THOUSAND OAKS — We’ve apparently stumbled into the “Great Angeleno Baking Show” tent, where this bake-off’s payoff is well deserved: The Rams’ season going from ruined to delectable in just a few weeks’ time.

No, their Super Bowl defense didn’t pass muster, but their late-season arc passes the toothpick test. Baker Mayfield’s arrival and stunning resurgence is just dessert, in a good way, for a team and a quarterback who didn’t fold in on themselves.

Beset by injuries, including to starting quarterback Matthew Stafford and backup John Wolford, the Rams nailed it when they brought aboard Mayfield, giving the embattled quarterback an opportunity to do what he seems to do best. Prove it.

Lightly recruited out of high school, Mayfield had to walk on twice in college, first at Texas Tech and then after he transferred to Oklahoma. And he showed ’em, all right, becoming the first walk-on to win a Heisman Trophy and leading Oklahoma to within a regulation score of the national championship game.

That made believers out of the Cleveland Browns, who picked him first overall in the 2018 NFL Draft.

“There’s no question,” Lincoln Riley told The Athletic in 2018, when the then-Oklahoma coach was asked to weigh in on his pupil’s pro prospects. “If the situation stays good and he stays healthy, then good things are going to happen.”

Didn’t happen.

A chaotic situation (four head coaches and four coordinators in his first three seasons) plus a torn labrum in his left shoulder and the Mayfield magic that was promised in Cleveland never transpired.

Proving people wrong is different than proving them right, of course, and Mayfield, the 6-foot-1 lightning rod, short on stature but long on chutzpah, was underwhelming during his Browns tenure, including in his final season there, when his 35.1 quarterback rating was 27th of the 31 qualified QBs.

In July, Cleveland traded him to Carolina for a 2024 fifth-round pick, though his stay lasted only six months. He completed just 57% of his passes and threw as many interceptions as touchdowns – six – before the Panthers released him to a chorus of criticism, like that from national sports talk host Colin Cowherd, who proclaimed Mayfield’s “career is a bust,” and called him a D+ quarterback.

D, for Doubt – the additional measure of which seems to have gotten a rise out of Mayfield in L.A., the same city where Riley now also is making his home, leading the USC Trojans’ resurgence just down the freeway.

Since the Rams’ claimed him on Dec. 6, Mayfield, 27, has delivered two of their five victories this season – both of them memorable, money’s-worth wins for fans who have stuck with the team through this season of struggle.

First came the wild 98-yard game-winning drive against the Las Vegas Raiders in Mayfield’s debut. Then, after a pedestrian 12-for-21, 111-yard performance in a 24-12 road loss to the Green Bay Packers, who held the Rams’ offense to 43 plays in fewer than 23 minutes of possession, a Christmas feast.

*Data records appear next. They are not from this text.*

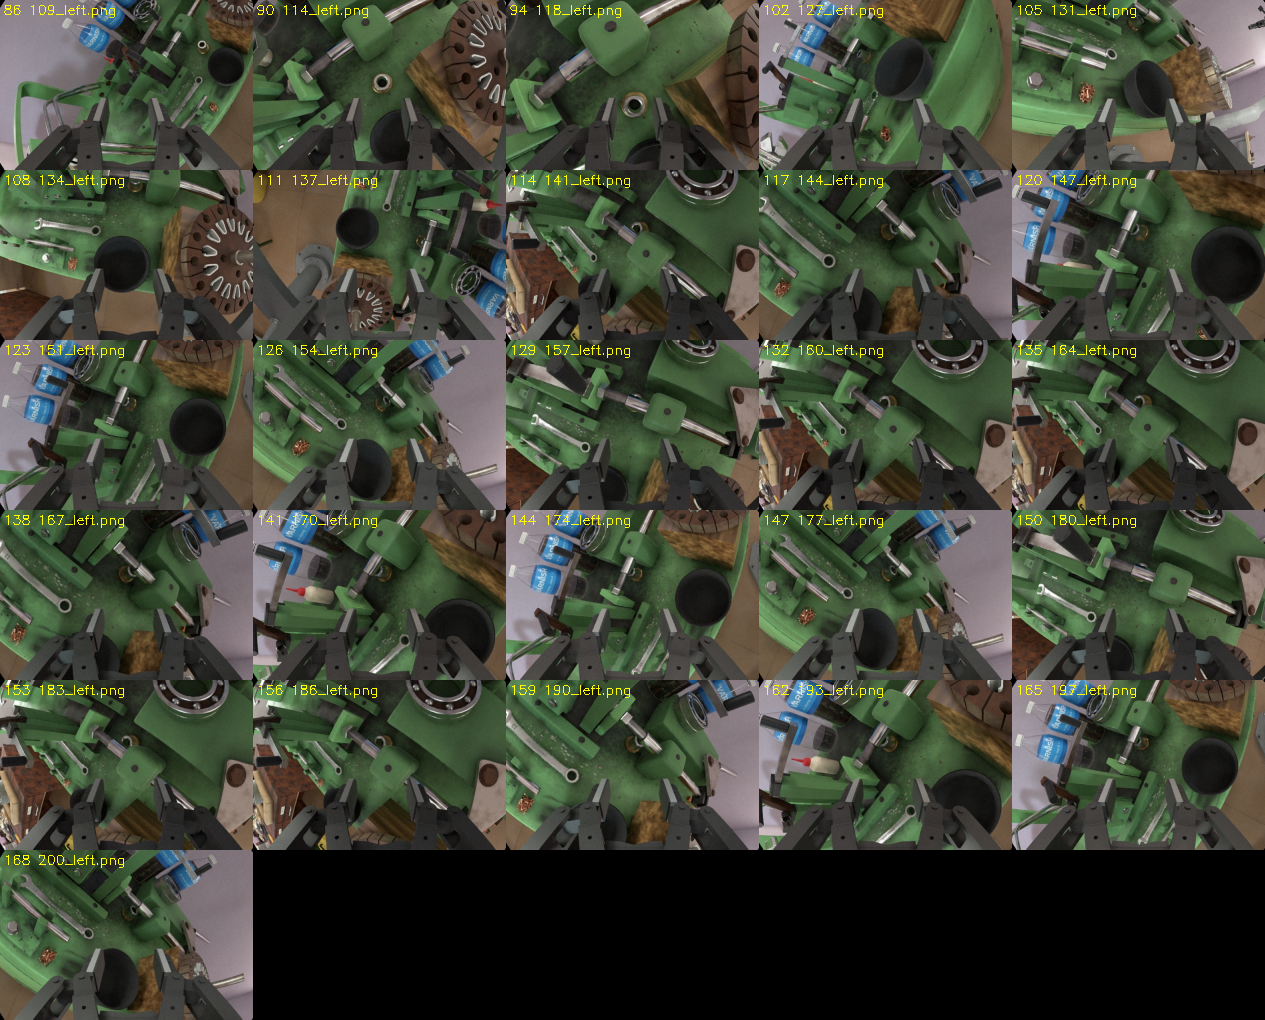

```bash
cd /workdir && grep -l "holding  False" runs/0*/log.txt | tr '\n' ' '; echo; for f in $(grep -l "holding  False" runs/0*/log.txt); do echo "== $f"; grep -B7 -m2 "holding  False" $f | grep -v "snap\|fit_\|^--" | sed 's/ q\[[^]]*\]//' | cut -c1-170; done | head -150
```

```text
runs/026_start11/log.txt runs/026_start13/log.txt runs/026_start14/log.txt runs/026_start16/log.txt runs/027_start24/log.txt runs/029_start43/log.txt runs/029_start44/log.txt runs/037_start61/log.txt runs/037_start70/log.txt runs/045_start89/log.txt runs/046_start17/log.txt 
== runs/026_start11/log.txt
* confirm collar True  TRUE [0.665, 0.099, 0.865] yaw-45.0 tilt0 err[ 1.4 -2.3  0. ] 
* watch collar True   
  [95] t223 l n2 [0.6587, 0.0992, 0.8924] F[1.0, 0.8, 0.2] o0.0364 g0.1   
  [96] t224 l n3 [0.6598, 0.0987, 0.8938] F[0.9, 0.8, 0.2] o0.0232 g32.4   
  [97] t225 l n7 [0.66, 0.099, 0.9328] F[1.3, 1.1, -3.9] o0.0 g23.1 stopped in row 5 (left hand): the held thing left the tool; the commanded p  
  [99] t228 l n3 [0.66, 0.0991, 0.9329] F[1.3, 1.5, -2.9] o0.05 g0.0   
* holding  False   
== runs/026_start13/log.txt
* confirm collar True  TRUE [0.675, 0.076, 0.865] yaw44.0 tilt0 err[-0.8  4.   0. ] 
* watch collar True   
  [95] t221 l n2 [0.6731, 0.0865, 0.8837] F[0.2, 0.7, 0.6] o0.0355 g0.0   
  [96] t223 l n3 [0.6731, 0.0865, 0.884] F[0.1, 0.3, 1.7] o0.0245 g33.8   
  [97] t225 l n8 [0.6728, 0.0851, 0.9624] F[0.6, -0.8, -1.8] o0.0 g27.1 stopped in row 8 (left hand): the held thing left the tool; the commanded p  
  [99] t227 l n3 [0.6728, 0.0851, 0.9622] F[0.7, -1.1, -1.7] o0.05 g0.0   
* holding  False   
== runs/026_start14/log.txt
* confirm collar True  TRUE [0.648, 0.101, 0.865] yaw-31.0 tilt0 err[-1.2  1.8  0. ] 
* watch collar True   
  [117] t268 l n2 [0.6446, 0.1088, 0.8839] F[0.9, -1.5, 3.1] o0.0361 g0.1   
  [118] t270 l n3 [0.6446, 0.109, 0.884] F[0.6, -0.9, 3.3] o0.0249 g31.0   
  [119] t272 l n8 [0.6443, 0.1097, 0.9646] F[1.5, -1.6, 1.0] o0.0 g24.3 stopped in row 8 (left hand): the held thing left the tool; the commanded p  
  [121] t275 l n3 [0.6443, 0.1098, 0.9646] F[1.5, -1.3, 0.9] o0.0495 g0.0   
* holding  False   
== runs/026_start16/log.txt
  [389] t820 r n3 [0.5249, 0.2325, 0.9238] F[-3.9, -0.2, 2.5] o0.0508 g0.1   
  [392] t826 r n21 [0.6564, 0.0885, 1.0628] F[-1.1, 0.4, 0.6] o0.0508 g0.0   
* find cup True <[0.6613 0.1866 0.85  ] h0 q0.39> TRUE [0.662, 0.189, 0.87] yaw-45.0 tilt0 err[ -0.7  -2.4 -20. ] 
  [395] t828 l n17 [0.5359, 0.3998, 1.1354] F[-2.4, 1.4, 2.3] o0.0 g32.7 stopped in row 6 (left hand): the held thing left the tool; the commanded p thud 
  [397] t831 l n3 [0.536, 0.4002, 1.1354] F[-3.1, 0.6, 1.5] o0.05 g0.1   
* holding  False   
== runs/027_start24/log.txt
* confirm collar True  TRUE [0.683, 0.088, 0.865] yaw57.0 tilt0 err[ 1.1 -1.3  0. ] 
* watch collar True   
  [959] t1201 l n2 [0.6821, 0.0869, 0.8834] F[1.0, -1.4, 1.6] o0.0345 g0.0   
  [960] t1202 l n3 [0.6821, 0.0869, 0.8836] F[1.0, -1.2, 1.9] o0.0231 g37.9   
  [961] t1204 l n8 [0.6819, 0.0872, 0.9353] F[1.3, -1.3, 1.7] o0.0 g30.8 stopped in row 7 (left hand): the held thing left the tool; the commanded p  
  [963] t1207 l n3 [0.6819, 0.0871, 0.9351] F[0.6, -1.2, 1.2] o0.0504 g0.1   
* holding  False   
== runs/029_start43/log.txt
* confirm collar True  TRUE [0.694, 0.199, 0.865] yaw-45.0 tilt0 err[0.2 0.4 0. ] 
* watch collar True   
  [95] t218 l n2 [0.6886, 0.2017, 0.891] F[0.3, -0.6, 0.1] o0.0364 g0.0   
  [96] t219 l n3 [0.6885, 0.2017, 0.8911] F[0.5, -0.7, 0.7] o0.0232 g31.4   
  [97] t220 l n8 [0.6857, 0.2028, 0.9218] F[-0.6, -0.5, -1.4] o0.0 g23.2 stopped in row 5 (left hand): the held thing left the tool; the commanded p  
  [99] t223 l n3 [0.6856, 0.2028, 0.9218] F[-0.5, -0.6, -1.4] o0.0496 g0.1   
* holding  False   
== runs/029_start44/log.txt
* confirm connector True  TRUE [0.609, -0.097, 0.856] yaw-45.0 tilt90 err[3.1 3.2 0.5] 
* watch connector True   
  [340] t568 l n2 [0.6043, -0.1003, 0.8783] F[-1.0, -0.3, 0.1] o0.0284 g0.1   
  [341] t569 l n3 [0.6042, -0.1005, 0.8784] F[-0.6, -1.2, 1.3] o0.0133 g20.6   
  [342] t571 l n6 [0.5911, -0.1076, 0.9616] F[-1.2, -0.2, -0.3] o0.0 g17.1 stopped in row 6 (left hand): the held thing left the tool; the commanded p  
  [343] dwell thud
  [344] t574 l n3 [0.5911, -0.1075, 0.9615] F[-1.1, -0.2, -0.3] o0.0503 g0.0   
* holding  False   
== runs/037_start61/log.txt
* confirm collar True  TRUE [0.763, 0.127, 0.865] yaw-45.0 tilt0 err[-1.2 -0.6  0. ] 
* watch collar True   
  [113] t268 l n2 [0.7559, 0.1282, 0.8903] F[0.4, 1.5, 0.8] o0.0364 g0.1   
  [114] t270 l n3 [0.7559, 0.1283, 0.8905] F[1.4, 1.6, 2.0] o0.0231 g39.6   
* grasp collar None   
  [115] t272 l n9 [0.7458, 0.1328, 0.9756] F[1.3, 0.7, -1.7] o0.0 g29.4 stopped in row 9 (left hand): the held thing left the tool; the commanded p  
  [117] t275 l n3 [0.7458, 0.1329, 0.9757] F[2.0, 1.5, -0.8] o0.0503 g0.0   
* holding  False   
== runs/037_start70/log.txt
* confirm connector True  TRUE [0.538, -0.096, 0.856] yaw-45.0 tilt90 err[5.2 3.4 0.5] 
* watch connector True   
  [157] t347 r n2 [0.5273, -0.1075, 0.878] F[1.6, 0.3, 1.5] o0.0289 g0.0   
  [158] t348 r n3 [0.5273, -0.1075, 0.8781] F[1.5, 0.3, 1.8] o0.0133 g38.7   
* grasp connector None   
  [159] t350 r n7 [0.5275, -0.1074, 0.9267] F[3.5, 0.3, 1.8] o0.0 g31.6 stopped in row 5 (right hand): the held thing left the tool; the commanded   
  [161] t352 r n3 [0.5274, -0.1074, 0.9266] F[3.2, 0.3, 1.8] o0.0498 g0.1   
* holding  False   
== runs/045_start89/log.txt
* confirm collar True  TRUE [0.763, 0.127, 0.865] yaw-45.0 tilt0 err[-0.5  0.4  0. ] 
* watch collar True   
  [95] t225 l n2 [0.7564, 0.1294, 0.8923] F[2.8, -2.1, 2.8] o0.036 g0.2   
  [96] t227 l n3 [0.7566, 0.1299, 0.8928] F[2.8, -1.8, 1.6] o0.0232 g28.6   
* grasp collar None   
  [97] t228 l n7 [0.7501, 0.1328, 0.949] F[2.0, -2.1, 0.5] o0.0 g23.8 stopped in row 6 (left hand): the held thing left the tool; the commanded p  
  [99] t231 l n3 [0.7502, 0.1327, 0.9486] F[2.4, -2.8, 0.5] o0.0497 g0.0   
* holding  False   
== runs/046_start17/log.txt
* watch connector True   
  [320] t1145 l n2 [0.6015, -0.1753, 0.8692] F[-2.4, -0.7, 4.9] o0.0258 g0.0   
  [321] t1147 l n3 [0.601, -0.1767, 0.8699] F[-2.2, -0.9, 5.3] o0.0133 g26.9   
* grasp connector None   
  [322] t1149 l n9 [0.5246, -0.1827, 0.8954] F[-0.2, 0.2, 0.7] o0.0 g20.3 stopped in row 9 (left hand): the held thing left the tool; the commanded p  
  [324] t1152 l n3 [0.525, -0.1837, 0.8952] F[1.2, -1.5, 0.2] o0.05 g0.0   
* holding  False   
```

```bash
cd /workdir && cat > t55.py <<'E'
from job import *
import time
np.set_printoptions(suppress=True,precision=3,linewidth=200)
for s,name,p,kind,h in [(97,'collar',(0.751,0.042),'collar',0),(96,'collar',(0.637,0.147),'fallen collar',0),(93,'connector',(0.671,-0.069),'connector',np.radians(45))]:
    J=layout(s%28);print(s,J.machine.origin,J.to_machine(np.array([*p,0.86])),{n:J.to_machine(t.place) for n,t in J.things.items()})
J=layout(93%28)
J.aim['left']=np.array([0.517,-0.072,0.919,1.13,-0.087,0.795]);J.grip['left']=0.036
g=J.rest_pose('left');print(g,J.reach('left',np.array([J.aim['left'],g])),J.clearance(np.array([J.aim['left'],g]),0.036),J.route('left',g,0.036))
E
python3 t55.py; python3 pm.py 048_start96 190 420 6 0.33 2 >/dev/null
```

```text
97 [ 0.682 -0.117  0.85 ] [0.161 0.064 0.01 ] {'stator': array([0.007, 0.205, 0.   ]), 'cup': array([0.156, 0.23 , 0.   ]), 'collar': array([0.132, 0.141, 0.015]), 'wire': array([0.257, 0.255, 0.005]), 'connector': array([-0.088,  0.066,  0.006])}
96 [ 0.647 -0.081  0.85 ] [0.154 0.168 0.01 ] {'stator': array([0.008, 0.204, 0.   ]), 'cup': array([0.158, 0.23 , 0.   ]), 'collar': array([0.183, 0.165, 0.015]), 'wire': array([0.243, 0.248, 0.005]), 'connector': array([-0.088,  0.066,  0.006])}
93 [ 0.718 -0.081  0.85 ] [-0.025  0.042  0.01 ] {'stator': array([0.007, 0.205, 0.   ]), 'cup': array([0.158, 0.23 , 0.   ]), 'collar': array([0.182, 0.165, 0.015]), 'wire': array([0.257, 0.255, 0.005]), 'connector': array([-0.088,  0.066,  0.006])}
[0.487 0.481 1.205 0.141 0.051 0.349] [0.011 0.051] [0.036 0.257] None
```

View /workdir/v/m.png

Against a normally formidable Denver defense on Sunday, Mayfield threw for two touchdowns and 230 yards in the Rams’ whopping 51-14 victory.

What’s more: Mayfield missed on only four of his 28 pass attempts – so on the money that the first of his incompletions was, apparently, an intentional strike, thrown away but on target: “He threw that thing off the crossbar just to see if he could ricochet it back to himself” said Sean McVay on his weekly “Coach McVay Show.”

That’s what playing free looks like. A good taste of what happens when you let Baker bake.

And it’s indicative of the Rams’ culture, determined and solution-oriented, a pretty good situation still, exemplified by how McVay tweaked his offense to better suit Mayfield.

Rather than stick with 11 personnel, their typical package with three wide receivers and a tight end on the field, the Rams went with 12 personnel last week, putting two tight ends on the field for the first time this season.

In addition to their astonishing memories, that sort of flexibility is something Riley and McVay have in common, Mayfield said Wednesday, standing barefoot in front of his practice locker, his brown eyes smiling and an “OU” insignia on his T-shirt, over his heart.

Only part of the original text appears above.